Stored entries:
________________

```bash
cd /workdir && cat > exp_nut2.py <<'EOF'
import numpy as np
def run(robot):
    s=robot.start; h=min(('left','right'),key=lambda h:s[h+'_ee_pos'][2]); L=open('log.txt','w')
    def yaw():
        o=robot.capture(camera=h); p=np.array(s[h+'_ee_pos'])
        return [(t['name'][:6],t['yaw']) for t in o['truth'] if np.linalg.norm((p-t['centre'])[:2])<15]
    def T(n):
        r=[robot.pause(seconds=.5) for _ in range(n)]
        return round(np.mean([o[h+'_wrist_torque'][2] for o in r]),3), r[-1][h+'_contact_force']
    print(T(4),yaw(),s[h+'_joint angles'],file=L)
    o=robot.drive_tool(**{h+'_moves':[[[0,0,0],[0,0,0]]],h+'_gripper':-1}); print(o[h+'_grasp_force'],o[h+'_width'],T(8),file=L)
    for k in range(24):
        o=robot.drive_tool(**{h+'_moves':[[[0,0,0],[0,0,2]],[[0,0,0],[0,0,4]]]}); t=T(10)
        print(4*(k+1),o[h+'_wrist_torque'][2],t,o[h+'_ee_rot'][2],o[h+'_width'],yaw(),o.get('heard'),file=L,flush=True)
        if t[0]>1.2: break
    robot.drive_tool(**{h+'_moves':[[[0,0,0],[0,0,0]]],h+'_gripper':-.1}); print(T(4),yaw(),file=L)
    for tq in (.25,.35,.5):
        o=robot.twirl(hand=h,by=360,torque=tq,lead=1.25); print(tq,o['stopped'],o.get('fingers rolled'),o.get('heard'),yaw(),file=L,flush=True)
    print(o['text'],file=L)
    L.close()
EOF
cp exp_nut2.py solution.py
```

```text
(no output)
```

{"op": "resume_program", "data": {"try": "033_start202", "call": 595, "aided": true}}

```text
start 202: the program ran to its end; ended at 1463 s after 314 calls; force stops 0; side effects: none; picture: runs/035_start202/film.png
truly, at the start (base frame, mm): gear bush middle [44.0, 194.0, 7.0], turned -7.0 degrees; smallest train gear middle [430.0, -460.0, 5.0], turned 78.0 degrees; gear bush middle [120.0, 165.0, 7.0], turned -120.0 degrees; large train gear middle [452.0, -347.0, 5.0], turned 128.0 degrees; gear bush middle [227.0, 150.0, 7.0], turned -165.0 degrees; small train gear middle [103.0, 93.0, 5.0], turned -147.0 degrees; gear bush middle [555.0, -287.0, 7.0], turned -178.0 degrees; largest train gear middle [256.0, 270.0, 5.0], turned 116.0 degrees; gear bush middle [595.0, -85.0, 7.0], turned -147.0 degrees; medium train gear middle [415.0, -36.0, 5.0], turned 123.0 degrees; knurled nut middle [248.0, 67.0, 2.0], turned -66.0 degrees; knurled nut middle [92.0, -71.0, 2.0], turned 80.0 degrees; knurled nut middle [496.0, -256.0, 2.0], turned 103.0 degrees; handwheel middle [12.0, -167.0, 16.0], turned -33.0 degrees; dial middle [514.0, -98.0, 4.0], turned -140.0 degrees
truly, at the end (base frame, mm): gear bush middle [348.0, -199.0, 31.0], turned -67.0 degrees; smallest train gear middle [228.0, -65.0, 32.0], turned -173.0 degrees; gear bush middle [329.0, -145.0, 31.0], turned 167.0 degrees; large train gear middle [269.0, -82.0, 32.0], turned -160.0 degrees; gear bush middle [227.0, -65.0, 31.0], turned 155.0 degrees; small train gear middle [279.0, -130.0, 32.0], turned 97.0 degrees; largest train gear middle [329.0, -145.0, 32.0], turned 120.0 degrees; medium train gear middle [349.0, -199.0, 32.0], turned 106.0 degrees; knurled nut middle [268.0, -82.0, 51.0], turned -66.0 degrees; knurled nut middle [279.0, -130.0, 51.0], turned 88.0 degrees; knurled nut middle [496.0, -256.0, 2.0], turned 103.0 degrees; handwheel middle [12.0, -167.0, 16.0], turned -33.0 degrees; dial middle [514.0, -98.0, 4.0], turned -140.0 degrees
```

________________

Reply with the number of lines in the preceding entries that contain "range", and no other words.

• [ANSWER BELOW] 2